A novel gene therapy designed to target a form of inherited deafness caused by mutations in the OTOF gene restored hearing function in all five children who were treated in both ears. The clinical trial in Shanghai, China, led by investigators from Mass Eye and Ear, and from Eye & ENT Hospital of Fudan University Shanghai, also showed that children treated using the AAV1-hOTOF gene therapy gained the ability to determine locations that sounds came from and experienced improved speech perception in noisy environments.
The trial is the first to provide gene therapy for this form of inherited deafness to children in both ears (bilaterally), and the newly reported results demonstrated additional benefits to those observed in the first phase of the trial, published earlier this year, when children were treated in one ear. The researchers say they hope to expand their work internationally.

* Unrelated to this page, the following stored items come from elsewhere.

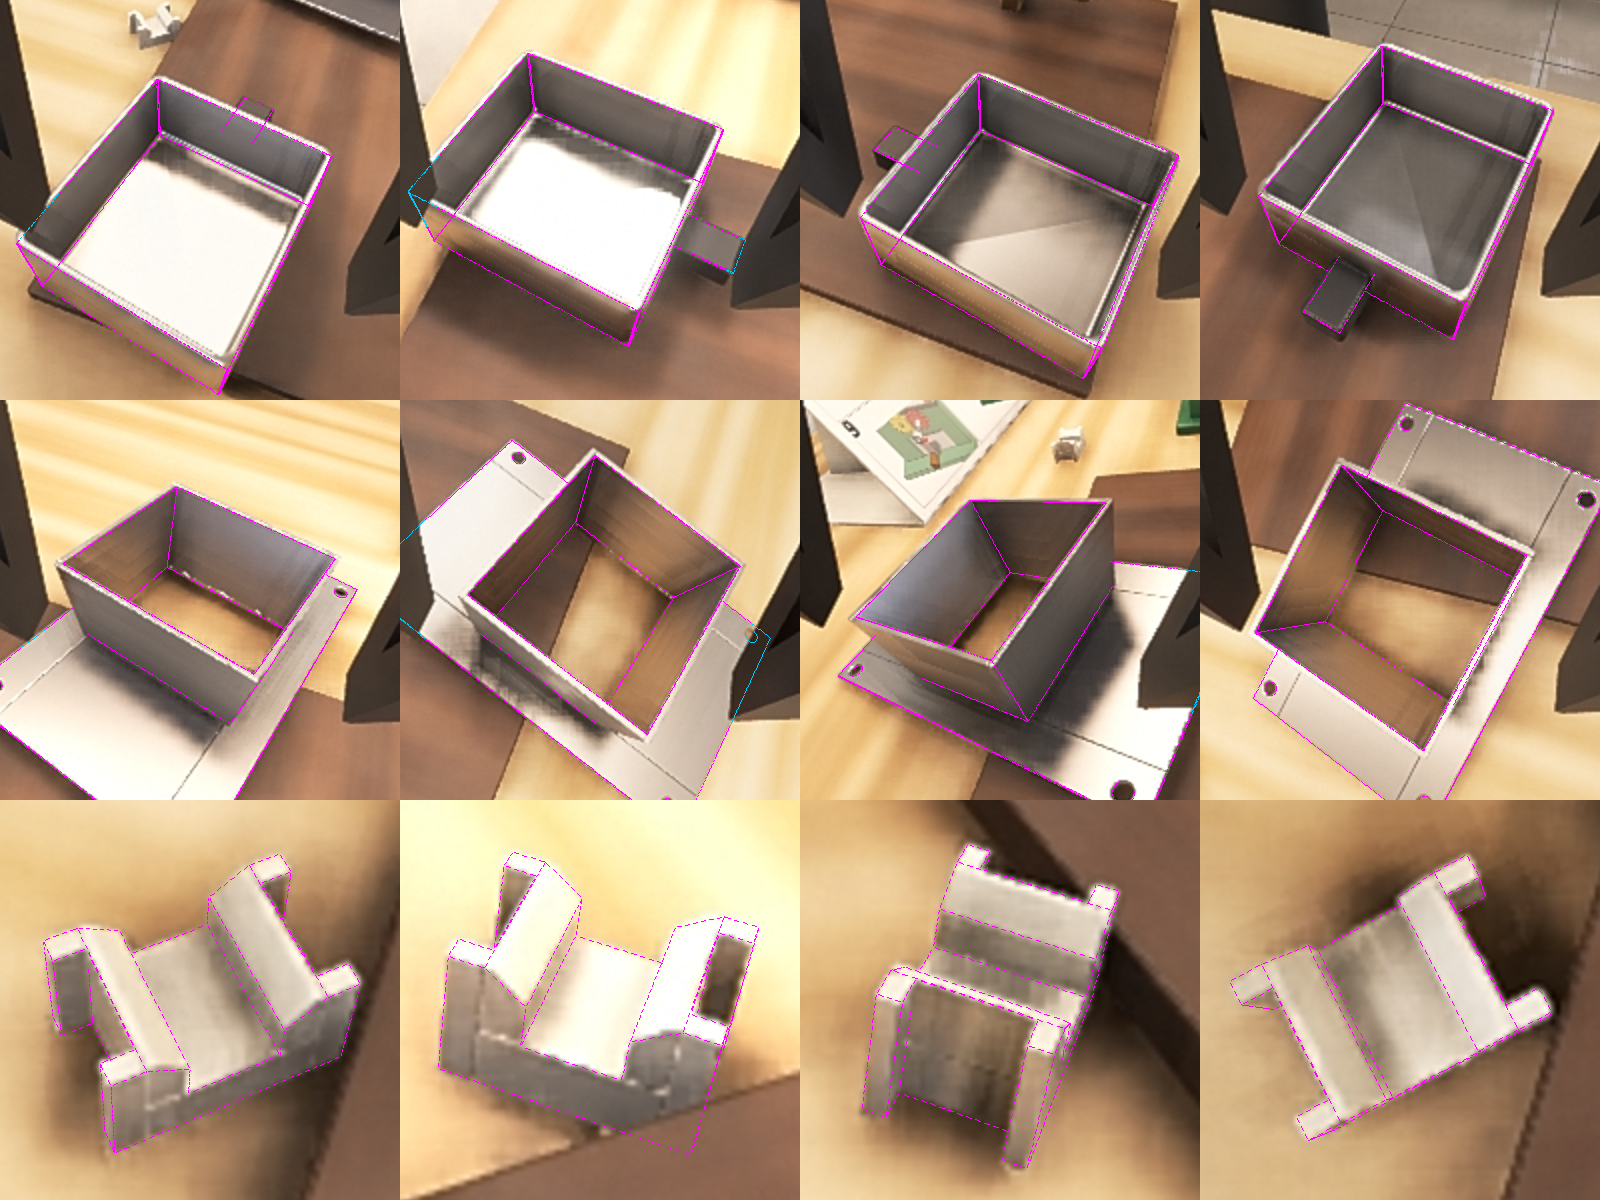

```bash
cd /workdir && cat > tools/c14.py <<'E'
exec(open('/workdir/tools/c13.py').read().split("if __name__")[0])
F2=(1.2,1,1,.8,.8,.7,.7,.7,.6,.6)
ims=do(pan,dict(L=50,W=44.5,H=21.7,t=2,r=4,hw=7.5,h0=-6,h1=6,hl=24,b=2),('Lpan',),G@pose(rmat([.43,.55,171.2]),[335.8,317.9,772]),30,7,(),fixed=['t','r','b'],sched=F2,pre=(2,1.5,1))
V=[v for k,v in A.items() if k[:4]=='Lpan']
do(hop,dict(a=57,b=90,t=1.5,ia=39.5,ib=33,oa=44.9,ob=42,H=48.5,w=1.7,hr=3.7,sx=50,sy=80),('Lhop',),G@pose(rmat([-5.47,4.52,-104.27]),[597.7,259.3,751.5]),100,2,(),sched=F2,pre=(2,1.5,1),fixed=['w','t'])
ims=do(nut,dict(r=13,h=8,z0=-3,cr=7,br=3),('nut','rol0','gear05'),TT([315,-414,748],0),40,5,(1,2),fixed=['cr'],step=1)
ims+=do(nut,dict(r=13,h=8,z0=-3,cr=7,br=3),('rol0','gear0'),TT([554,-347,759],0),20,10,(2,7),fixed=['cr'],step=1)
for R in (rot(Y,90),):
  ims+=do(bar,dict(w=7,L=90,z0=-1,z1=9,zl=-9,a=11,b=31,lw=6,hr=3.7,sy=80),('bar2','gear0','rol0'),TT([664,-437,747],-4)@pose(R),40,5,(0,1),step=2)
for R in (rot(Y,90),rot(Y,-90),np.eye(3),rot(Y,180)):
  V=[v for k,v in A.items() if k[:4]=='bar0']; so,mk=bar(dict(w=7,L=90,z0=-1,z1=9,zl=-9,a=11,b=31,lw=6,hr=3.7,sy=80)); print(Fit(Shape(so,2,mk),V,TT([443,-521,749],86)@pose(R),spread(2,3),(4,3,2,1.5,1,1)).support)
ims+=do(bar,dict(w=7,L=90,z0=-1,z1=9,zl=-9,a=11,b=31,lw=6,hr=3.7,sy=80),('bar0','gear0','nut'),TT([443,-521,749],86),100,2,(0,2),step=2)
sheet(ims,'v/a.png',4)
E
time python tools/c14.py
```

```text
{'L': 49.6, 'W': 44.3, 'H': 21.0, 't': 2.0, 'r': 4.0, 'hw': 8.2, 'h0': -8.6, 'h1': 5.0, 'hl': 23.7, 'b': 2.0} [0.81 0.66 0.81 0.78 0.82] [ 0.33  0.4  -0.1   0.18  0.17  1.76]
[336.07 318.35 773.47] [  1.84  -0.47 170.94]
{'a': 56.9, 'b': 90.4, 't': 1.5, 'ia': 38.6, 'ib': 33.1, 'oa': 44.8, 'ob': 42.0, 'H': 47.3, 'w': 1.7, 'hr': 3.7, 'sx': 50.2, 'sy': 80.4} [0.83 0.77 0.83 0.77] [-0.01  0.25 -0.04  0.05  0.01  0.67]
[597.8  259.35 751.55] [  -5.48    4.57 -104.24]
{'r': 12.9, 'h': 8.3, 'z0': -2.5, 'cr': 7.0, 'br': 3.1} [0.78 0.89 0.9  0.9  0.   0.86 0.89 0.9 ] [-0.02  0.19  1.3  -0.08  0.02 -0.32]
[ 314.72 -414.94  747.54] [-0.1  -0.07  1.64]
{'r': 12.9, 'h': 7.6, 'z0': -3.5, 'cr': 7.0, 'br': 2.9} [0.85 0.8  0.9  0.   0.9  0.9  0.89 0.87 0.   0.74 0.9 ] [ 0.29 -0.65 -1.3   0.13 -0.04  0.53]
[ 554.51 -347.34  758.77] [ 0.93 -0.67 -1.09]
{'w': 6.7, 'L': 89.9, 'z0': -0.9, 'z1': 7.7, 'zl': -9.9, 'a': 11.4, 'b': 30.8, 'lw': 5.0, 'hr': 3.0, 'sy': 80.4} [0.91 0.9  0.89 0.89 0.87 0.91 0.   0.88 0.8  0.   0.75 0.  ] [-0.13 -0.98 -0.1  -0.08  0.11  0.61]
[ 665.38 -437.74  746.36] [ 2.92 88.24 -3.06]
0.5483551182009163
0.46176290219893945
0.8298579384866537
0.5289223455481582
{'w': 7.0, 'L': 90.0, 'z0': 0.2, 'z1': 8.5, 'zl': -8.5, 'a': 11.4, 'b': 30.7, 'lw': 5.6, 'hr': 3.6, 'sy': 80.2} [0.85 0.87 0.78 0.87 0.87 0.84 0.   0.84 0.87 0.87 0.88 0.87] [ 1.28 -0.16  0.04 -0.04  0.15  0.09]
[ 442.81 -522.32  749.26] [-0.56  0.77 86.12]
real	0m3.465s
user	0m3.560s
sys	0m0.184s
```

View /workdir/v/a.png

The trial is ongoing with longer follow-ups to confirm the safety and efficacy findings.
“The results from these studies are astounding,” said Zheng-Yi Chen, DPhil, an associate scientist in the Eaton-Peabody Laboratories at Mass Eye and Ear. “We continue to see the hearing ability of treated children dramatically progress and the new study shows added benefits of the gene therapy when administrated to both ears, including the ability for sound source localization and improvements in speech recognition in noisy environments.”
Chen is co-senior author of the team’s published report in Nature Medicine, titled “Bilateral gene therapy in children with autosomal recessive deafness 9: single-arm trial results.”
More than 5% of the world’s population—about 430 million people, including 34 million children—are affected by disabling hearing loss, the authors wrote, citing WHO figures. “There are about 26 million people with congenital hearing loss, of which 60% is attributed to genetic factors,” they added.
Children with autosomal recessive deafness 9 (DFNB9) are born with mutations in the OTOF gene that prevent the production of functional otoferlin, a protein that is necessary for the auditory and neural mechanisms underlying hearing. “DFNB9 is characterized by congenital or prelingual, severe-to-complete bilateral hearing loss and accounts for 2–8% of hereditary deafness,” the investigators noted.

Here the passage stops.